The young man is sitting on a Line 2 TTC subway car. He is not wearing a mask, nor is one hanging from his ear or in his lap or within reach. Masked people move to the ends of the car to avoid him.
The woman is wandering around Shoppers Drug Mart as she waits for a prescription. Her mask is pulled down so that it only covers her mouth. No one on staff asks her to pull it up over her nose.
The owner of a hair salon walks freely on every floor without a mask, talking on the phone, on a day when only one customer is booked at a time. The customer is masked. The stylist is double-masked.
Repairmen working hard outdoors cluster on a sidewalk, unmasked, without distancing from people passing by. Pedestrians edge away.
This is just an average day in Toronto in September 2020, seven months after COVID-19 fear became widespread. It is still impossible to go out without encountering people who have consciously decided not to mask. Why has no level of government made mask-wearing mandatory?

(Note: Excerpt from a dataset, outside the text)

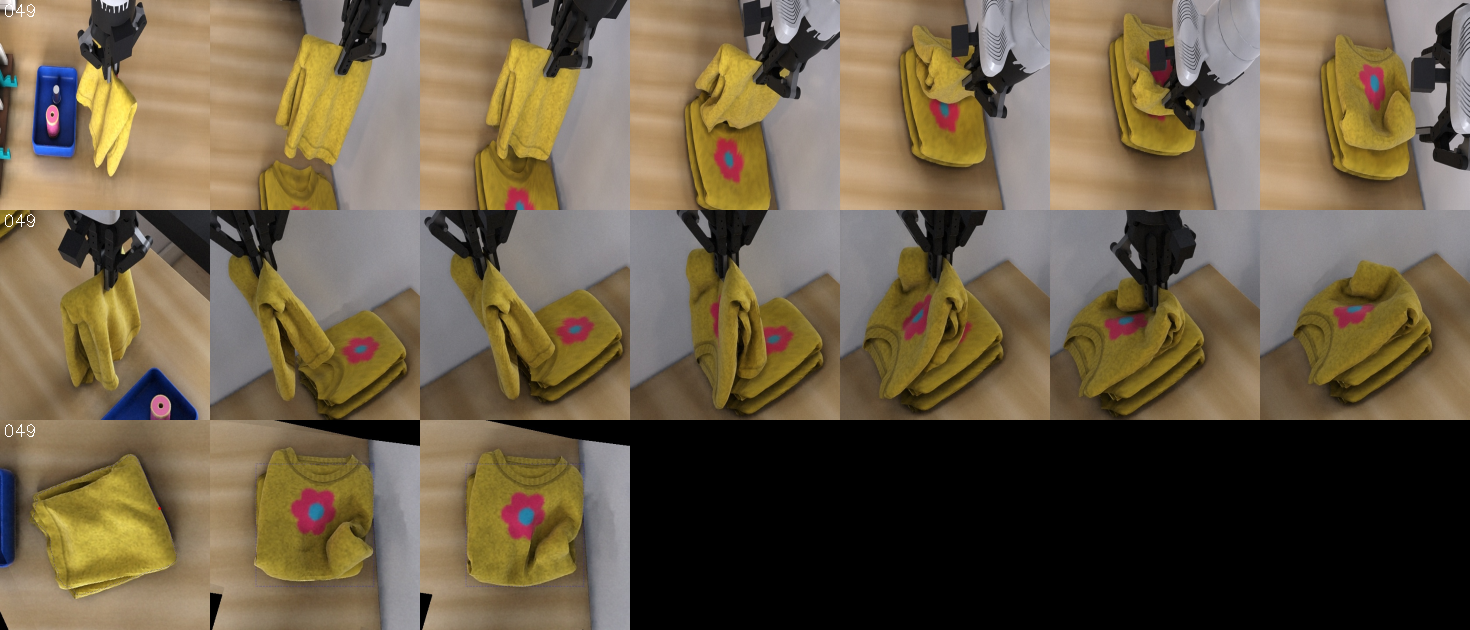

The best strategy for anyone worried about illness and death is to never take the TTC — passengers report on social media that they frequently see people, including staff, without masks — only order goods online for home delivery, give up on their hair, and walk out into a street shared with cars.
Some of these decisions are not affordable for some. Others are unsafe. They impose medical risk even on people who have not entered a restaurant or a mall since March. What astonishes me is that wearing a mask is cheap and easy. It is the minimum asked of anyone who leaves their home, and yet some people will not do it — passive aggression at its most manifest.
Others won’t do it even when asked. This doesn’t happen at the LCBO, at least not when I go in to pick up an online order, or even at the much more casual Wine Rack. The nature of the business means that staffers are accustomed to telling drunk or badly behaved customers to leave. “I have developed a backbone,” the brisk young male cashier explains to me when I thank him. “I just tell them they have to wear a mask or they won’t be served.” And they obey, he says.
It would be pleasant to conclude that Canadian courtesy means that generally, people are reluctant to ask others to mask. I don’t ask because it’s physically dangerous for a woman to make a polite request, though not necessarily more dangerous than being in a closed space with an unmasked person.
What a slap to perfect strangers who have done you no harm. It is rude to put people in a position where they have to ask you to do the easiest thing you could possibly do as COVID-19 cases rise steeply in this gentle, rational, consensus-building nation.
Even Mayor John Tory, who invariably sees us at our best, has successfully begged Premier Doug Ford to , given that one drink makes most people imperturbable. (Last call is now 11 p.m. Strip clubs, which apparently still exist, have been closed completely.) Tory quotes his father, who used to say, “Nothing good ever happens after midnight.”
I have thought about this at length for days. Tory’s dad might just have been doing some teenage goading, unless his son was already 42 at the time, but he was right.
Generally speaking, risky decisions have already been made before midnight; everything else is just follow-through. People who were jerks before midnight will work on their jerkdom with passionate intensity in the small hours of the morning. But I’m talking about sober, blinding-light-of-day Toronto, when we knuckle down and get really polite.
Provincially speaking — and I do mean that — Canada is not even at the point of making it mandatory for people to download the official COVID Alert tracking app, partly because some people don’t own cellphones, or carry them everywhere, or have a cellphone that accepts the app. It’s excusable. But a face mask?
Children wear masks in kindergarten. They don’t like it, but they do it. It’s a basic.
Life’s basics are few. They range widely but begin with the specific and obvious. First comes the morning shower, eating with utensils, keeping a minimal distance in crowds (unmeasured but learned) and saying, “Fine, thanks, how are you?” Up next are laundry particulars, showing up on time, and offering elders your seat. It ends with household dusting standards and car insurance.
Wearing a face mask in public during a pandemic comes before all these stages. It is a lowest common denominator. It is food and shelter, given that shelter means protection from the elements. That means the rougher elements and that means you.
Just put it on. Up a bit. There you are. Was that so hard?